7. The learned counsel for the defendants has urged only
one ground at the time of hearing of this appeal namely that
there was no negligence on the part of the defendants and,
therefore, the defendants are not liable to pay any
compensation whatsoever to the plaintiff. It is submitted that
the defendants took all possible care and precaution in the
treatment. Gas gangrene is a disease which can happen to
anyone at any time, even with the smallest of injuries by pin
prick or by abrasion like tetanus. The incubation period is 2-3
days before the onset of the disease and there is rapid
progression of the same once the bacteria establishes actively.
The defendants gave medications which included antibiotics,
fasciotomy, hyperbaric oxygen and AGGS upon observing the
signs of this disease. The doctors decided to amputate the
limb of the plaintiff to save his life on 14th May, 2000 only after
getting confirmed that there was onset of gas gangrene, by
laboratory tests. The whole case of negligence was built upon
noting by a resident doctor in casualty ward regarding
suspected gas gangrene. Had the patient developed gas
gangrene on 11th May, 2000 then by the second day, there
would have been foul smell emanating from his wound. The
onset of gas gangrene is sudden and dramatic. Symptoms
usually begin suddenly and quickly worsen. X-Ray, CT Scan or
MRI of the area may show gas in the tissues. Without
treatment, death occurs within 48 hours. The learned counsel
for the defendants refer to and rely upon the literature on gas
gangrene and the judgment of the Supreme Court in Kusum
Sharma v. Batra Hospital and Medical Research Centre,
(2010) 3 SCC 480 in which the Supreme Court laid down the
following principles for deciding the case of medical
negligence:-
"89. On scrutiny of the leading cases of medical negligence both in our country and other countries specially United Kingdom, some basic principles emerge in dealing with the cases of medical negligence.
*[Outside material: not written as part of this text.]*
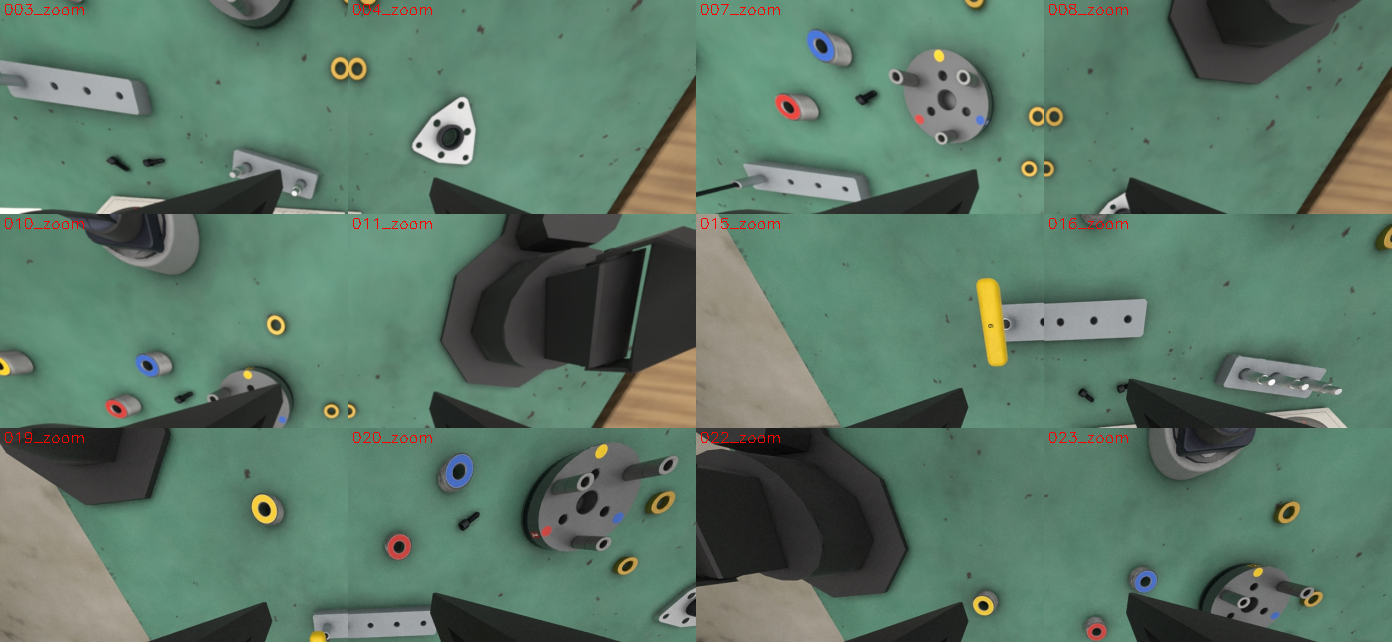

While deciding whether the medical professional is guilty of medical negligence following well-known principles must be kept in view:
I. Negligence is the breach of a duty exercised by omission to do something which a reasonable man, guided by those considerations which ordinarily regulate the conduct of human affairs, would do, or doing something which a prudent and reasonable man would not do.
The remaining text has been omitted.